When the formula stops applying. A practitioner's guide to discretionary maintenance under C.R.S. § 14-10-114(3)(c) — the statutory factors, the marital standard of living, vocational evaluations, and how courts decide what the formula can't.


By Todd Burnham. Founder, Burnham Law • Author of The Law Firm Playbook & Comeback

For most Colorado divorces, the spousal maintenance analysis runs through a calculator. Two income figures, a multiplier, a duration table — a number falls out the other side. Above a specific income threshold, that calculator does not apply at all. The court instead conducts a discretionary analysis under thirteen statutory factors, with no presumption and no formula. The cases that fall above the threshold are almost always the cases with the largest dollar exposure on either side, and they are the cases where the legal strategy matters most.

Where the formula stops

The advisory formula in C.R.S. § 14-10-114 applies in only one set of cases: marriages between three and twenty years where the parties’ combined annual adjusted gross income is $240,000 or less. Outside that envelope, the formula is not just non-binding — it is, by the statute’s own terms, inapplicable. The court’s analysis shifts to the discretionary factors at § 14-10-114(3)(c).

The threshold matters in practice for a much larger share of Colorado divorces than the headline number suggests. A combined household AGI of $240,000 in 2026 is not an exceptional figure in Boulder, the Denver Tech Center, Cherry Creek, or the Front Range tech corridor. Two professionals with mid-career compensation, a single C-suite executive, a successful business owner whose K-1 distributions are normalized — any of these put a household over the threshold. Once over, the entire framework changes.

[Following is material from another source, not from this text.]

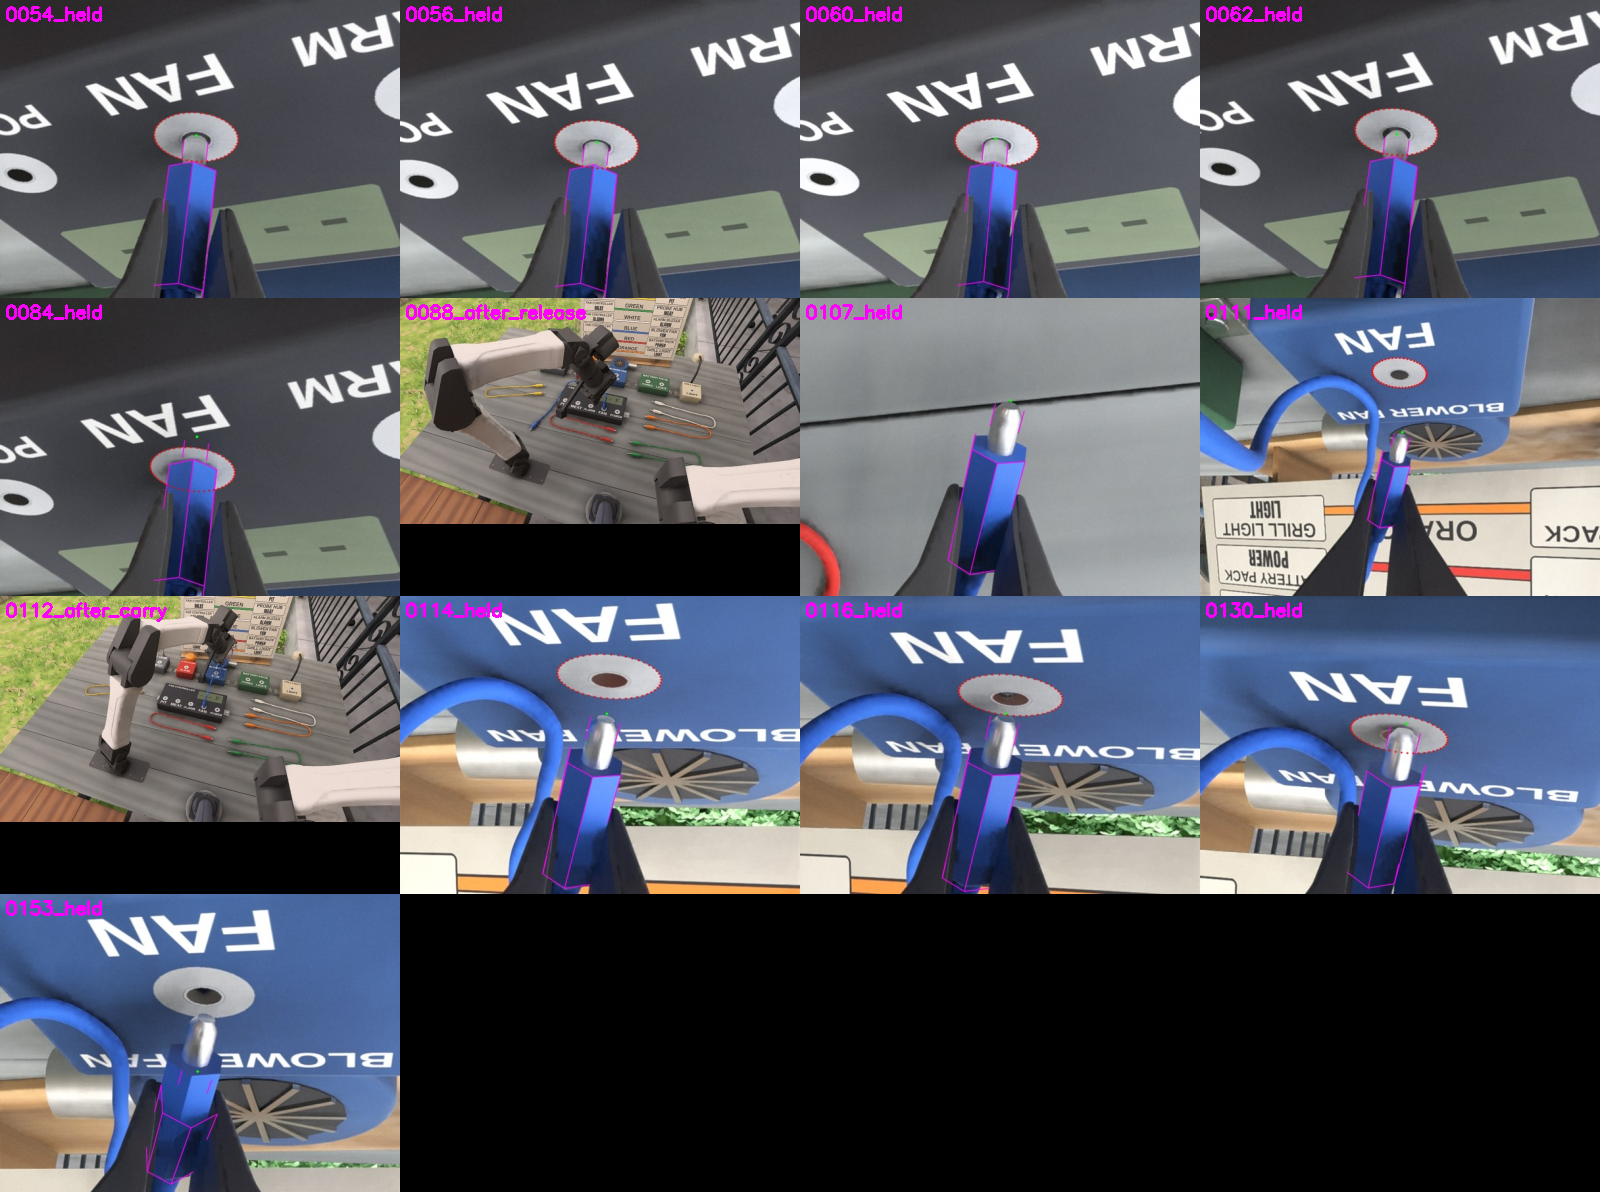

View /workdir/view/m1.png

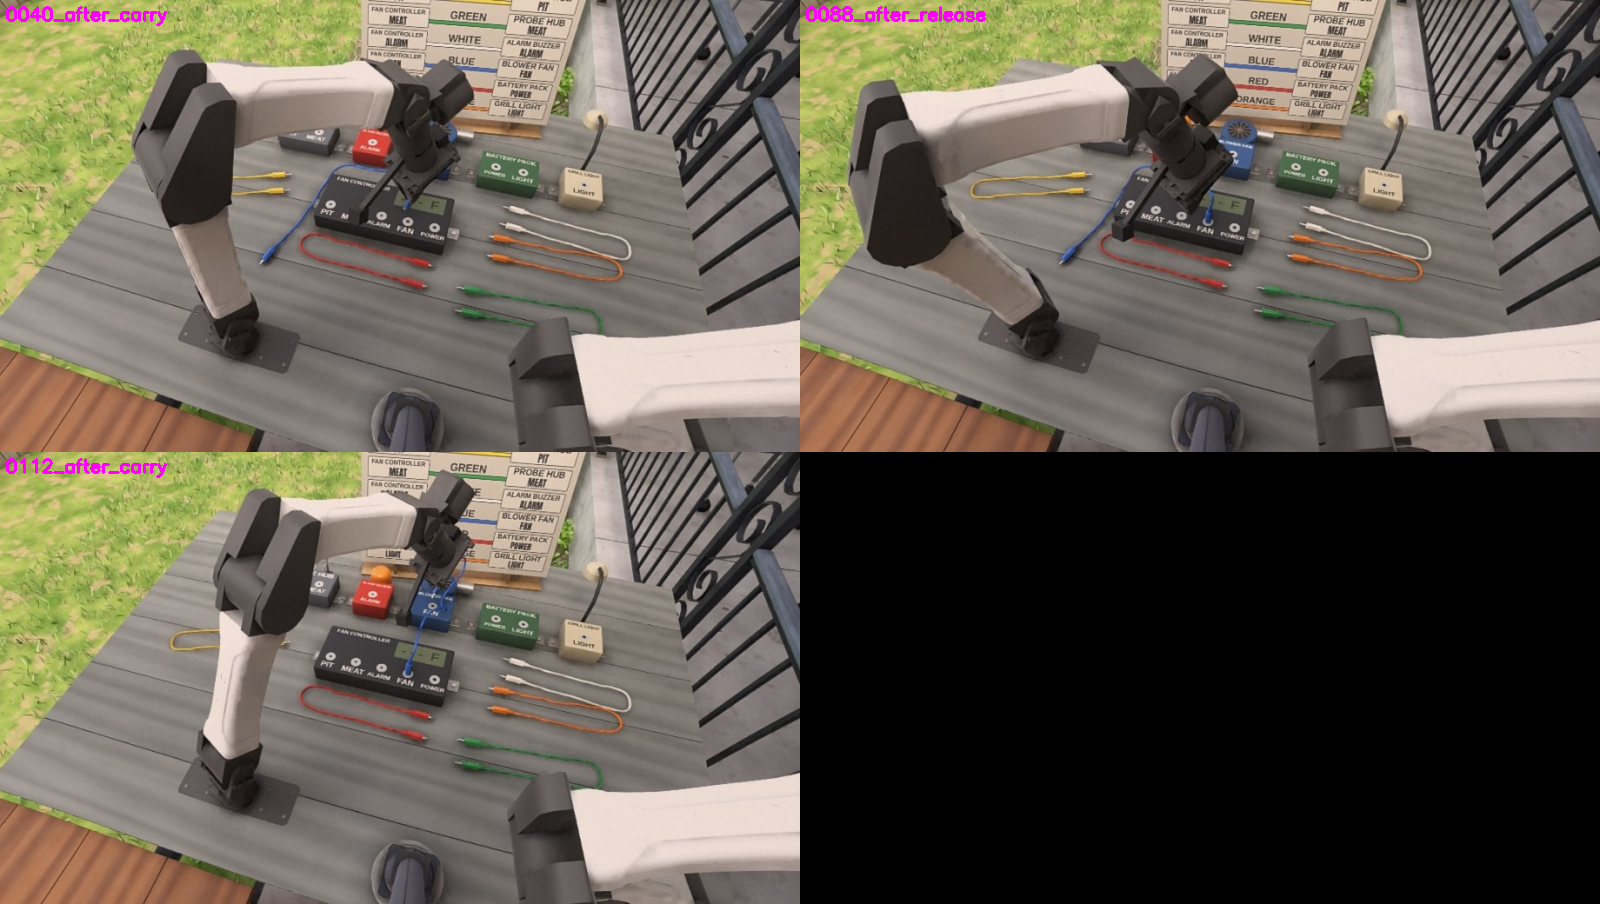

Table 1.   Two analytical regimes under C.R.S. § 14-10-114

Variable Formula regime (≤ $240K combined AGI) Discretionary regime (> $240K combined AGI)
Amount 40% of higher × 50% of lower, multiplied by 0.75 or 0.80 Court discretion under 13 statutory factors
Term Marriage length × multiplier (31% to 50%) Court discretion; over 20 years, fixed or indefinite
Anchor variable Income difference Marital standard of living
Typical evidence W-2s, K-1s, pay stubs Lifestyle analysis, vocational evaluation, business valuation
Expert witnesses Rare Routine — forensic accountant, vocational expert, valuator
Predictability High Fact-driven; outcomes vary materially with quality of evidence

The thirteen statutory factors

When the formula does not apply, the court is required to consider the factors at § 14-10-114(3)(c). These are not weighted by statute, and there is no scoring rubric. The court considers them in the aggregate and exercises judgment. In practice, a small subset of the factors carries most of the analytical weight in any given case — and identifying which ones is the strategic question.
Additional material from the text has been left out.